Clear, Effective Speech Communication – How Far Are We, and Where Do We Go From Here?

 

Where, When, ...
Date 08.07.2024
Time 16:00 h
Place Building C, 3rd floor, room "Kolloquium"

 

Abstract

Effective communication needs to be clear, unambiguous, and timely. A main goal of audio and speech processing is to overcome barriers that impede this. This is a long-standing quest and, as technology continuously evolves, it will continue to interest and engage signal processing engineers for generations to come.

In this talk I will first link the different research pillars in speech processing to the communications problem and show how they are inter-connected. Next, I will briefly touch upon the key state-of-the-art in the different areas, contrasting how today’s data-driven methods compare to the classical, knowledge-based approaches of the (recent) past. Finally, I will share my thoughts on how I see the field evolving and what the future could hold.

The overall aim of the talk is to give a glimpse into the technical details of the marvels of speech technology today, without the expectation of more than a layman’s knowledge of the field on the part of the audience. Consequently, I will include several audio demos that, I hope, will pique the audience interest and lead to engaging discussions.

 

Short CV

Nilesh Madhu is professor for audio, speech and signal processing at Ghent University, Belgium.

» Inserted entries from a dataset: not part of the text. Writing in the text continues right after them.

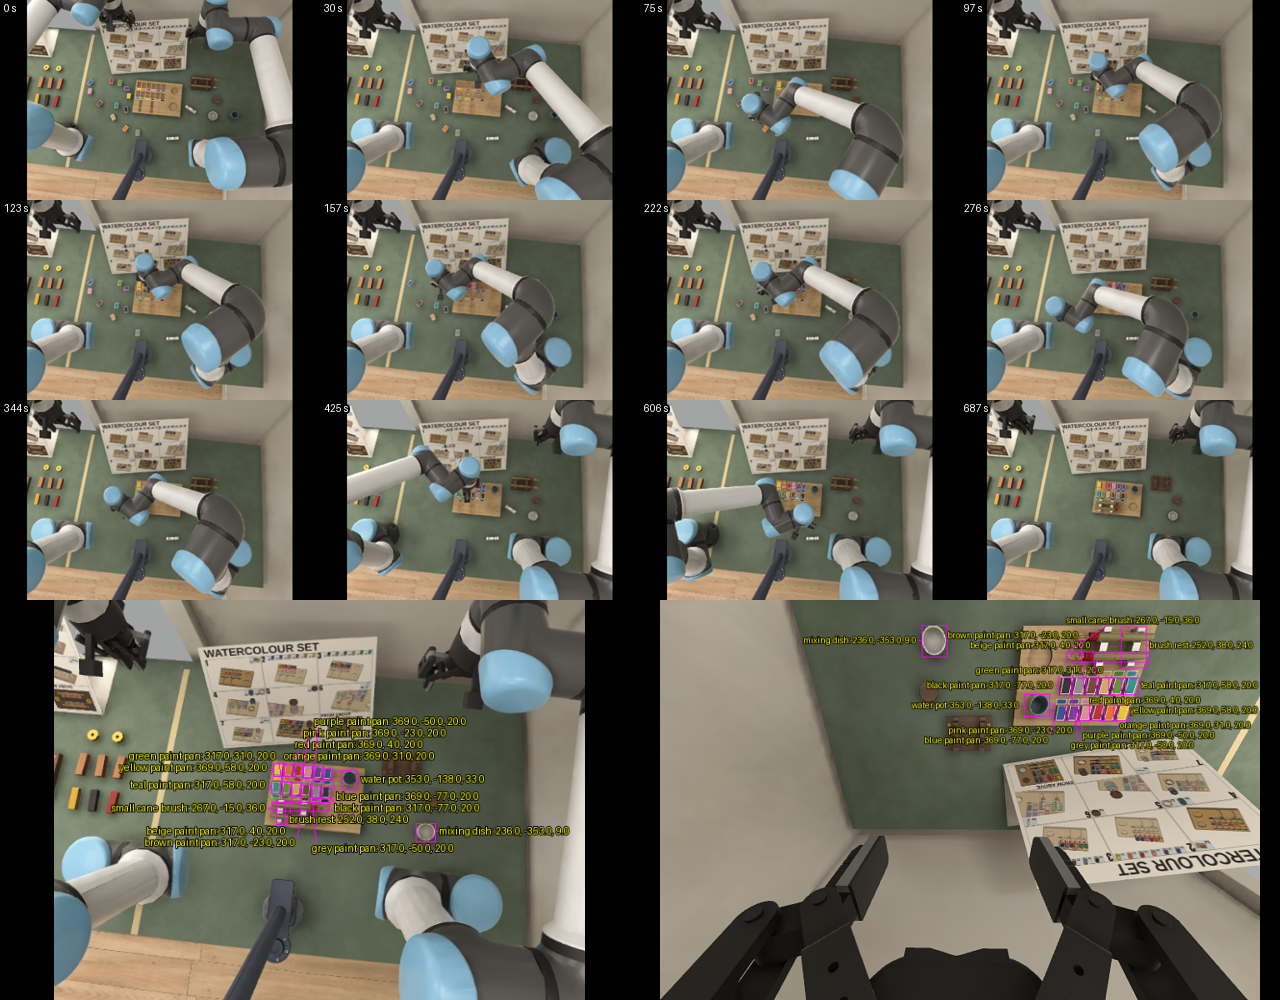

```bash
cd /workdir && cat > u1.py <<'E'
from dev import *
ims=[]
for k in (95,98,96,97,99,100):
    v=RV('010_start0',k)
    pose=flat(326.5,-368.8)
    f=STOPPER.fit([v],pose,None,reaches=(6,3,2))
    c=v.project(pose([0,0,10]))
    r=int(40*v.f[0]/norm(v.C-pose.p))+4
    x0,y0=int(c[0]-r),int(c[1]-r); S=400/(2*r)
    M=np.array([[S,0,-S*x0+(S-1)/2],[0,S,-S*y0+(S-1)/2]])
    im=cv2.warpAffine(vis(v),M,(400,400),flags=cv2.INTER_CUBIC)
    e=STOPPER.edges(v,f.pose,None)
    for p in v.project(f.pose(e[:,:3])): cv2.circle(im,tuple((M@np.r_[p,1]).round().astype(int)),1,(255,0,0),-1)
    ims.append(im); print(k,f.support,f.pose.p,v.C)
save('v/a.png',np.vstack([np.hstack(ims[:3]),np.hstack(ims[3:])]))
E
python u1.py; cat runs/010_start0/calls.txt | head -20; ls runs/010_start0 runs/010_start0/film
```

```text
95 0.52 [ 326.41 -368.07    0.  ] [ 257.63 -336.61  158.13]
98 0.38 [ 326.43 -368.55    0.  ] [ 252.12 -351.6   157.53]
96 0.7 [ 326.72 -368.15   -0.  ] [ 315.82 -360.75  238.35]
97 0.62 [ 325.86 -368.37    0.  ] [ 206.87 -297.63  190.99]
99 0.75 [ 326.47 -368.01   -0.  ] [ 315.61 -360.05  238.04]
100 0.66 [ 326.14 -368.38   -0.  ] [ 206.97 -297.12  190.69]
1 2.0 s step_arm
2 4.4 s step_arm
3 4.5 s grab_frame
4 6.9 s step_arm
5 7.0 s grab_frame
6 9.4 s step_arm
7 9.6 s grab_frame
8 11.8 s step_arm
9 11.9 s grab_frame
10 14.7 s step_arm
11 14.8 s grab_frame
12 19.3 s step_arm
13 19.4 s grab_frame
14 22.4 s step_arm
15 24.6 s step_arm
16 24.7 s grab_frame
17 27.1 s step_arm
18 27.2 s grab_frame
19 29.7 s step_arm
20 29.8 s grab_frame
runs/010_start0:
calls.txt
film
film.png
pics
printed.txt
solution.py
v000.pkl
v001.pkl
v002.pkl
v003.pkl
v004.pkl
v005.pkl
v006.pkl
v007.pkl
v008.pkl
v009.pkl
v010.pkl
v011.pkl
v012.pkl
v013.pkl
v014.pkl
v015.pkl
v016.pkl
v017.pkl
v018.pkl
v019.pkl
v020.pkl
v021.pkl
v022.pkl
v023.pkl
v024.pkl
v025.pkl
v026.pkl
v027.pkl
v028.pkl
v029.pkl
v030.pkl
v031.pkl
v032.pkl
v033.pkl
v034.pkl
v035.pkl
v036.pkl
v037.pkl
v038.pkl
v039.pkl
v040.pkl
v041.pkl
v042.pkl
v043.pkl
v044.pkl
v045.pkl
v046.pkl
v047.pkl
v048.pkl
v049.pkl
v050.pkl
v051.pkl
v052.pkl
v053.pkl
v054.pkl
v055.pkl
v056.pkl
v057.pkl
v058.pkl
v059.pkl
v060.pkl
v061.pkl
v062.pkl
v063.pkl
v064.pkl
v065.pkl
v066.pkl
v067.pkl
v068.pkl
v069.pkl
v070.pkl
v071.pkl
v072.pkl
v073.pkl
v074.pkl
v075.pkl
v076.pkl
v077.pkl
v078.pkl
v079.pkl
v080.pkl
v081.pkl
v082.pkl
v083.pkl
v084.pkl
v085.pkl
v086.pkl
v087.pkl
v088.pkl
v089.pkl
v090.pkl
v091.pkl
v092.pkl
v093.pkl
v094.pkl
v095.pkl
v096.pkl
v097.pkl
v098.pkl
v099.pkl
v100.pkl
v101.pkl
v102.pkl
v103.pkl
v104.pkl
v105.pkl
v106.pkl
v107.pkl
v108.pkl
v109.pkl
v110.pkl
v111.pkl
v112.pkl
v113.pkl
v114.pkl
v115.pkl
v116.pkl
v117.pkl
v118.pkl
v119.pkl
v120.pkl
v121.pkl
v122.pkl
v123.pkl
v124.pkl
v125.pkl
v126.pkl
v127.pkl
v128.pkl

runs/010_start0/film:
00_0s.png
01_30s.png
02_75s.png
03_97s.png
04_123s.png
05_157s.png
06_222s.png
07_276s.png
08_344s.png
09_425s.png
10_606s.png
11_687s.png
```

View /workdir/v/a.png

He was granted his Dr.-Ing. degree (summa cum laude) from the Ruhr-Universität Bochum in 2009. His dissertation was on algorithms for the localisation and separation of acoustic sources using microphone arrays. Following this he was awarded a Marie-Curie fellowship for a two-year postdoctoral stay at the KU Leuven, Belgium, where he gained expertise in the fields of hearing prostheses and biomedical signal analysis. During his industry tenure at NXP Semiconductors, Belgium, he held the position of principal scientist and resident genius (sadly, not an official title), within the product line Mobile Audio Solutions. He and his team worked on developing beyond state-of-the-art algorithms for audio and speech enhancement in mobile devices. These algorithms have since been successfully deployed on several flagship models of major smartphone OEMs.

At UGent, he leads a young team of keen, motivated PhD students – something he enjoys, as it allows him to explore various applications in the fields of communications, healthcare and automation.